Sean Taylor case: attorneys for alleged shooter announce to media that they want a plea. This highlights and underscores how some small town lawyers should stay away from big cases. A Ft.Myers attorney stipulated to a bench trial on court tv in a murder case, client convicted. Wilbur Smith and his son obviously got involved in this case for publicity only. Who in their right mind would think that the state would be seeking less than life in prison for the murder of a celebrity that 3000 people from all around the country come to attend his funeral. He has announce to the media and world that his client is guilty and wants a plea without doing any work to convince the state that they should be lenient or that there are problems with the case. Hasn't even been arraignment and he admits his client's guilt? Is this brilliant or incompetent? I know that Smith THINKS he is one of the best defense attorneys in the state. He also has a very long track record of screwing attorneys who work with him- fair warning to any local counsel who want a piece of the case of the shooter of Taylor. FACDL of Miami be warned- watch out for this guy!

Anonymous said...

Now you and I both know that Alan Shuminer is not Rumpole.

Anonymous said...

What the Republican lapdogs on this blog forget to mention is that it now been proven beyond any doubt that our President lied to us in October when, in his usual insecure condescending tone, he warned us that we were risking World War III if we didn't take steps against Iran when the record now shows that he had already been briefed on the findings of the NIE well before October (of course, yesterday he lied again and said that no on had bothered to tell him about the NIE findings until last week). Dick Cheney has been trying to keep the NIE findings from making it to the public record for the last year. The bottom line is--as Rumpole states--we simply can't believe anything that these people say, and they are trying to manipulate the Iran situation in order to help the Republican candidate win the presidential election in 2008. I predict a Gulf of Tonkin-like incident within the next six months. That is why it is so important that we memorialize this incident as a confirmed perfidy by one of the most perfidious administrations this country has ever had.

Anonymous said...

I've always thought we did not a "bar" to regulate us. It'll never happen, but its a great idea.

Those who can do, those you can't regulate.

Anonymous said...

The best Christmas gift is Jack losing his bar license. No need to wrap it.

Merry Christmas All

Anonymous said...

Why is it when something about shumie gets posted he can't be Rumpole, but when someone calls Phil R names and calls his wife and child names, it gets posted and people say its Phil trying to prove he's not rumpole?

Anonymous said...

Why do Lawyers fear attacking the Florida Bar, because its a good'ol boy agency. Unless you are big and powerful, they will always win. ABOLISH THE BAR, LET THE LAWSUITS FLY!

Anonymous said...

Get over it already.

Anonymous said...

4:42, I wrote the 10:10 am comment, and I am about as far from being a Republican lapdog as one can get.
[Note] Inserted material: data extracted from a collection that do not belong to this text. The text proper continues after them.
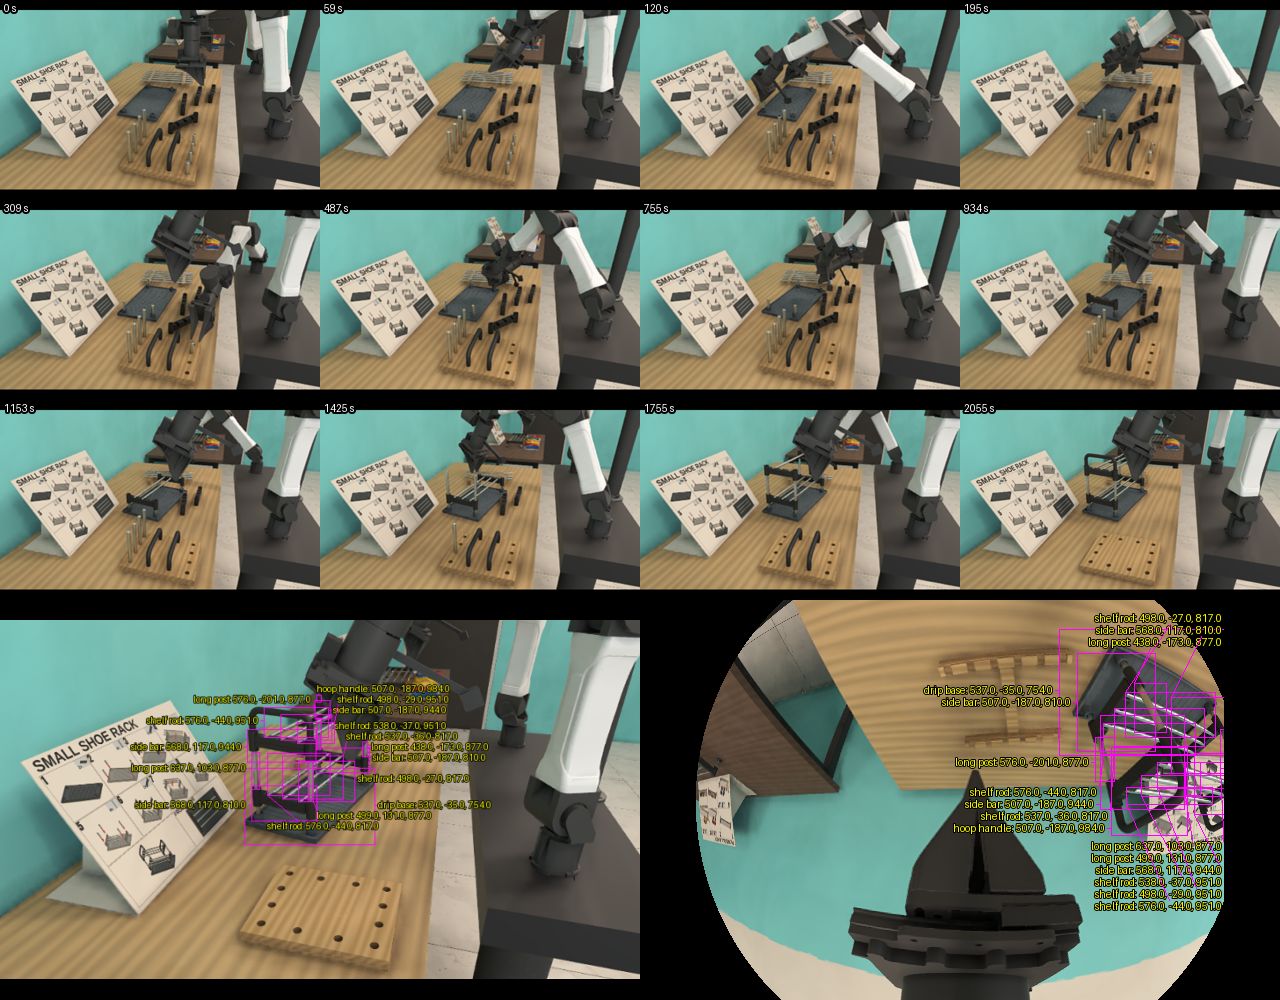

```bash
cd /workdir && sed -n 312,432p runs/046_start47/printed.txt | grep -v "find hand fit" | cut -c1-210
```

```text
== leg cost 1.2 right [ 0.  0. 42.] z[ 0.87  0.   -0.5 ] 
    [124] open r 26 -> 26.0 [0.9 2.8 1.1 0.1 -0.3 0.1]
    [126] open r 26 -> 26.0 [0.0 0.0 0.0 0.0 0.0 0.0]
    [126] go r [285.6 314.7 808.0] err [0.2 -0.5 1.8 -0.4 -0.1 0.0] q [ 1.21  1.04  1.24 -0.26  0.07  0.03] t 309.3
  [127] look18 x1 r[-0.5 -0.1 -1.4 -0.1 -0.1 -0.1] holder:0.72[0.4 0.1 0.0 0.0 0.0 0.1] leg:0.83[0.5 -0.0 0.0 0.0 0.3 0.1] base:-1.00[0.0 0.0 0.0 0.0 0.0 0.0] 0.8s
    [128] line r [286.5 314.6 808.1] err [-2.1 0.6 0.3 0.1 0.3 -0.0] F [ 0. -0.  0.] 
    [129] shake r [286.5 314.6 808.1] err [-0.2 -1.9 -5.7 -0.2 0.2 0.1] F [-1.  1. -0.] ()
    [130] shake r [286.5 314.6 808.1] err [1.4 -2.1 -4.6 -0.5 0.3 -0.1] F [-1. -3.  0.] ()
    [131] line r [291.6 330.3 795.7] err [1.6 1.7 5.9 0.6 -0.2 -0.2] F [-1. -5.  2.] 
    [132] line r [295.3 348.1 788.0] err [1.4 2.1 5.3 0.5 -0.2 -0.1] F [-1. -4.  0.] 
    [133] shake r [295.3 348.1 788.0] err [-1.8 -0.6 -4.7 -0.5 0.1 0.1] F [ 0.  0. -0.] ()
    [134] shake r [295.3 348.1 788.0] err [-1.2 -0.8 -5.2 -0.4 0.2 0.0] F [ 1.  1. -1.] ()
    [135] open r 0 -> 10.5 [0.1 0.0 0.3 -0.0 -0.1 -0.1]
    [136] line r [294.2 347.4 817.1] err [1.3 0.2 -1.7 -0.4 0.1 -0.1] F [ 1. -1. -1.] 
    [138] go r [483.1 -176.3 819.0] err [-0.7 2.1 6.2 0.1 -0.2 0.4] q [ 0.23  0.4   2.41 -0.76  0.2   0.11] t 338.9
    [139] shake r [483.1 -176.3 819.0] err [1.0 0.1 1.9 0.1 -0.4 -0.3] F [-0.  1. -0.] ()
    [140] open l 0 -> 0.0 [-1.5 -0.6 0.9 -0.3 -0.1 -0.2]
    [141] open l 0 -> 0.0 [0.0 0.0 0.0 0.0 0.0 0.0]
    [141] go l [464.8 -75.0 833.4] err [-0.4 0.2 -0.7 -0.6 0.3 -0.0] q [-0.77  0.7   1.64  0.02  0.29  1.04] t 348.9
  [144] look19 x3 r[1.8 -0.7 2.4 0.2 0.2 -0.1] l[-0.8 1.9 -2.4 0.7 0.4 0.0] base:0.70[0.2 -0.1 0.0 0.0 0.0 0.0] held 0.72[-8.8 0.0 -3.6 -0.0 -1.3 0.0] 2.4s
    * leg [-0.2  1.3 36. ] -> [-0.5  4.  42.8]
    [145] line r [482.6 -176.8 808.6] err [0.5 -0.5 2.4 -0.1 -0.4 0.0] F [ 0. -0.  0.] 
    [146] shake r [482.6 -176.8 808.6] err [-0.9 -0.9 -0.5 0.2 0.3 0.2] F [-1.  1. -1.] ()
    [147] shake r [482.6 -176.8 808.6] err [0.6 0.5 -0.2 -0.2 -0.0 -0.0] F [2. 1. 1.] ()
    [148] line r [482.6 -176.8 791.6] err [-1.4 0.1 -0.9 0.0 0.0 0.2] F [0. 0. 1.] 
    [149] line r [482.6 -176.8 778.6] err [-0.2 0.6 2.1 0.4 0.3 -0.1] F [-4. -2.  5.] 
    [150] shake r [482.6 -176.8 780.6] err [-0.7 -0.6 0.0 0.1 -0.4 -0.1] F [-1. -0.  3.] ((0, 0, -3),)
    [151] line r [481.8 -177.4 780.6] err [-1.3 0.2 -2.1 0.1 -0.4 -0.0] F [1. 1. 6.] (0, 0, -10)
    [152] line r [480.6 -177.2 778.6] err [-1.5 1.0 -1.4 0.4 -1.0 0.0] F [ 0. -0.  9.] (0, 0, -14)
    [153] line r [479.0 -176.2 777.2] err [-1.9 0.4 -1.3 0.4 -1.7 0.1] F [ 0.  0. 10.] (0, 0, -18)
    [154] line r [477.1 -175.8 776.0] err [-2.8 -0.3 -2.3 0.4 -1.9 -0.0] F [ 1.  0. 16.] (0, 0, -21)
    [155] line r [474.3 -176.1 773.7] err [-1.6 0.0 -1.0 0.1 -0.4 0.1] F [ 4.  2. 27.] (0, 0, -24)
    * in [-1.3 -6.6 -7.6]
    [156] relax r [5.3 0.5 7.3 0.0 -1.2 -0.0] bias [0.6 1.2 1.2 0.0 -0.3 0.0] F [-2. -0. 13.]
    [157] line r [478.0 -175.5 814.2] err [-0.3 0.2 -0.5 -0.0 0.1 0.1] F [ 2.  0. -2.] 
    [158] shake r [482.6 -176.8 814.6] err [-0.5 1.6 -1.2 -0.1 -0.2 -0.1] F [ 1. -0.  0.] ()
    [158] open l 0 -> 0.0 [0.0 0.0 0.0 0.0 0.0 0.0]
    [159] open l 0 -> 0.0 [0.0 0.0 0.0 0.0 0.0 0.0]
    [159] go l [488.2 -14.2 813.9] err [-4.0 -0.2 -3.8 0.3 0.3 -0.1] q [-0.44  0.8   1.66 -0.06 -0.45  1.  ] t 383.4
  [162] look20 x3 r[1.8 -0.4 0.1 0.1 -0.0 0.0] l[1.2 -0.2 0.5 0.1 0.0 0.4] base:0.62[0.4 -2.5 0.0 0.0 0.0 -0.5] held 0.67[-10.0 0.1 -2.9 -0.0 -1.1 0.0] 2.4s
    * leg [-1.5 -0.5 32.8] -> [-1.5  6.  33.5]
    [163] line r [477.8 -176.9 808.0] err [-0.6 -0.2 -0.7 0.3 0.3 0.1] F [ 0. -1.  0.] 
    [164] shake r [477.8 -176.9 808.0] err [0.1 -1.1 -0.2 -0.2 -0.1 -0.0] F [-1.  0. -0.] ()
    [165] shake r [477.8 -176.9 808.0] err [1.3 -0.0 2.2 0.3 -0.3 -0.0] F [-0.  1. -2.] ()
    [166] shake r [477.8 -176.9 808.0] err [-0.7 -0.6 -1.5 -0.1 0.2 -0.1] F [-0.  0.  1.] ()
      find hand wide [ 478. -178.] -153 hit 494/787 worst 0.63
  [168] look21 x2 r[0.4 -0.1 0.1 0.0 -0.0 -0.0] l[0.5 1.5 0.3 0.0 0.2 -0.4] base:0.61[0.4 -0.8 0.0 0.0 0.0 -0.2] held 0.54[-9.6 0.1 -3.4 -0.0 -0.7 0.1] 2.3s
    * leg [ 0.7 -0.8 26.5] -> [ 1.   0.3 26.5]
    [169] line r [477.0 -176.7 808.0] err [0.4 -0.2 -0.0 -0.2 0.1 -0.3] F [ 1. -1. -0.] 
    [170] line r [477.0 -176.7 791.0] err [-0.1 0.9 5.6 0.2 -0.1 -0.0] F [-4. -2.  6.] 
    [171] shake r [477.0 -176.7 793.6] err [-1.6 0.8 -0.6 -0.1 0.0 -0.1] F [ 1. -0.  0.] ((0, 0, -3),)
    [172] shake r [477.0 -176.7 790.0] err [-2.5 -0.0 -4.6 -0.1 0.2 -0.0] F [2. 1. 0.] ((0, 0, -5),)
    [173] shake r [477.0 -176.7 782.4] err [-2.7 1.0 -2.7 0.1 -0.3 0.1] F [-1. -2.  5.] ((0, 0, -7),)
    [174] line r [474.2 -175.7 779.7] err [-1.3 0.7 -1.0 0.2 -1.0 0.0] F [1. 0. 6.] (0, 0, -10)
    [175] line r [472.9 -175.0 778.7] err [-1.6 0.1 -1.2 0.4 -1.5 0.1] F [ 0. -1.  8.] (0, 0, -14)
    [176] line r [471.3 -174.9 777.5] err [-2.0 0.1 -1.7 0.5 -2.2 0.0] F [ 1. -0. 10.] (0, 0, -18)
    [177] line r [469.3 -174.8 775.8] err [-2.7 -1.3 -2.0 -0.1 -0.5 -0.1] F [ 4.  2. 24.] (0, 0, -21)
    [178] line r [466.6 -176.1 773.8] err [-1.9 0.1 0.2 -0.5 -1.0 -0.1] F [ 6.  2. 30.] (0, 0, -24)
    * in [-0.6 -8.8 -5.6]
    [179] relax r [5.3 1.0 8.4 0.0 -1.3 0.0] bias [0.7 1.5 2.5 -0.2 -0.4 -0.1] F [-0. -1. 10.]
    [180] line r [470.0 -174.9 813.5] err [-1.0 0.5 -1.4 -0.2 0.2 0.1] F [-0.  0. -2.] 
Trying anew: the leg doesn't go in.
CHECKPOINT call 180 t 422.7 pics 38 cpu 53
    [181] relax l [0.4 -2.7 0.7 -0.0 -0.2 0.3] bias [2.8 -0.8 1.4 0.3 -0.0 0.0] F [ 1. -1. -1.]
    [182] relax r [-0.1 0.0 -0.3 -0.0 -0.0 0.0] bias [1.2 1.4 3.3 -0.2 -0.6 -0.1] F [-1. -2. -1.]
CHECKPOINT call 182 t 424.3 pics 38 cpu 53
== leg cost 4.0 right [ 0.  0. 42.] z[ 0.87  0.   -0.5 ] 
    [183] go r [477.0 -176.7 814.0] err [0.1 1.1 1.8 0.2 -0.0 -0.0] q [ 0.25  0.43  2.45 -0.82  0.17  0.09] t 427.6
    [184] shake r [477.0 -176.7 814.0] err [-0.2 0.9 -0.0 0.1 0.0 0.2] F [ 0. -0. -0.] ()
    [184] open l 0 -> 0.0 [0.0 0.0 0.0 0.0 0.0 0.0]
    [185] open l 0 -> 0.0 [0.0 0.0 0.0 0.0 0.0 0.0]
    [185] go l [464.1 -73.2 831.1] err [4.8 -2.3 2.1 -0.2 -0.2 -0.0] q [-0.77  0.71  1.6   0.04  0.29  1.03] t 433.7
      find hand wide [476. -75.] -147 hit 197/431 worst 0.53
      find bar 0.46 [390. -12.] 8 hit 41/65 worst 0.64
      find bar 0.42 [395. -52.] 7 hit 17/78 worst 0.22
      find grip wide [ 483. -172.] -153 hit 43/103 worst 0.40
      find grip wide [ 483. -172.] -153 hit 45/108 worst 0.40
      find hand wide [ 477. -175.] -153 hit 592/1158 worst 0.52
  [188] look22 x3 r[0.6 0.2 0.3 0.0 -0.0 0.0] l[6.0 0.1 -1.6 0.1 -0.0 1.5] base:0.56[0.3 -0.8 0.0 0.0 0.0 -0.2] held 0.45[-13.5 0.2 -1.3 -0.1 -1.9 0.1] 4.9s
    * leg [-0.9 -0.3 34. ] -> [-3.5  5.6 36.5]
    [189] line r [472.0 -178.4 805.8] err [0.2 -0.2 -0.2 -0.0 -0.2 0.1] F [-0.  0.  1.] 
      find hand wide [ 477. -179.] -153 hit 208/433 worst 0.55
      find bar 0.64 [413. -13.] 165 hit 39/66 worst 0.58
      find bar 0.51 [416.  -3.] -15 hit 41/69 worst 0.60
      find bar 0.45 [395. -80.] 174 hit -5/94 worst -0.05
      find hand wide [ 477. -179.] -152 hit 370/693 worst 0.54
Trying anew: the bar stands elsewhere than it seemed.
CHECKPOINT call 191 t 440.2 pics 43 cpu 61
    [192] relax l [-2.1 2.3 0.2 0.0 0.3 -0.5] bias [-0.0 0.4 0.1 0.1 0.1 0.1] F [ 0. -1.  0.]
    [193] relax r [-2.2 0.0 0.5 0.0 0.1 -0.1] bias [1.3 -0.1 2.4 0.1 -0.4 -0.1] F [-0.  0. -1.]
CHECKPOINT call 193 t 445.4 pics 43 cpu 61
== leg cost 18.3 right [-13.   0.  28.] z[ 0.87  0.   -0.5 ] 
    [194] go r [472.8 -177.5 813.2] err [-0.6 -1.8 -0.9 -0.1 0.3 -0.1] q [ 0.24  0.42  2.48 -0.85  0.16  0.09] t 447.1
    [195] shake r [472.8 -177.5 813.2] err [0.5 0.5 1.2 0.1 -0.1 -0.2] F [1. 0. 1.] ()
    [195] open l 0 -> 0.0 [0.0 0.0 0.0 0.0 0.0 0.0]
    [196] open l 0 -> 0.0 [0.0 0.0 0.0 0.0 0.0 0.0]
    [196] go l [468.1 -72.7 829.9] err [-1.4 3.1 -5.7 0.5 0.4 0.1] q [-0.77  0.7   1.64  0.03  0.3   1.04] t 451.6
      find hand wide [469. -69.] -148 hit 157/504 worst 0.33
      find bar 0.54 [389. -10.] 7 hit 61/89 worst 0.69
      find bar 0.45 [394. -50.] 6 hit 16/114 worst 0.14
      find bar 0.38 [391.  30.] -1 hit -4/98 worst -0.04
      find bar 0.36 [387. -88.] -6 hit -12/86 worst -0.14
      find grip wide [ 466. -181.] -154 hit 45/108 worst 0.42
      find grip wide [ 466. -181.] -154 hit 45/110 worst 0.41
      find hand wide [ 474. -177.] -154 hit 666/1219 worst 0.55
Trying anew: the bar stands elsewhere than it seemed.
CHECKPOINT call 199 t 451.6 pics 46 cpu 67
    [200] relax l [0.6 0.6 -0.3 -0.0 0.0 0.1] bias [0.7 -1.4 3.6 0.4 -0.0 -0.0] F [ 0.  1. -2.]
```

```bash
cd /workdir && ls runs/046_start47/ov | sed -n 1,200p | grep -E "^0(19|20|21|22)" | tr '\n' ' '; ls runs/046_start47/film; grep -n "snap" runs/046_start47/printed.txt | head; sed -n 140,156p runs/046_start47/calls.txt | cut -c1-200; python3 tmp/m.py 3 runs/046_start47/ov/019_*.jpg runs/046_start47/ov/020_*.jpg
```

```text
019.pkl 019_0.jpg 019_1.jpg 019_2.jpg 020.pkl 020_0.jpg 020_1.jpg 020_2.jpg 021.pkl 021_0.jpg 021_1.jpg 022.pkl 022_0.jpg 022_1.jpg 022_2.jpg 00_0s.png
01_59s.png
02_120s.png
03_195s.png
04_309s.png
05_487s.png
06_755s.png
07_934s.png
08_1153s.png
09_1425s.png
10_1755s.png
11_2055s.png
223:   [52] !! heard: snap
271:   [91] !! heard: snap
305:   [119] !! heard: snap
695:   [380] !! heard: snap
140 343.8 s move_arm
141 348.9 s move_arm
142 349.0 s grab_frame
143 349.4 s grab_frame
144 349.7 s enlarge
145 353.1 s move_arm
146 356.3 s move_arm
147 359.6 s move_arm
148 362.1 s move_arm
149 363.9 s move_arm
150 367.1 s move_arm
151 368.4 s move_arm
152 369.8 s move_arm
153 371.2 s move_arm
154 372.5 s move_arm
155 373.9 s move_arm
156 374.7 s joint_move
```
I just think that it's silly not to think the ayatallohs gave up their nuclear ambitions-is there any doubt they'd like nukes or that they'd like to use 'em?-probably on Isreal-b/c they were afraid this lunatic Bush may invade them too.

And do not forget that right after we invaded Iraq and took out their dictatorship, another dictator gave up his nuclear ambitions-Col. Moammar Quaddafi of Libya.

These are good things for all peaceful people-whether you hate Bush or hate the Iraq war (and I did at first but now I'm not SO sure).

The world is complex, and sometimes actions that seem destined to be failures turn out a bit differently over time.

Anonymous said...

4:42, get a reality check, and get over your Bush dementia.

The fellow who wrote the NIE, Thomas Fingar, just testified under oath to Congress in July 2007 that Iran was still seeking nuclear weapons. See http://www.weeklystandard.com/weblogs/TWSFP/2007/12/nie_an_abrupt_aboutface.asp

Now, suddenly they're not?? What changed Fingar's mind in 4 months?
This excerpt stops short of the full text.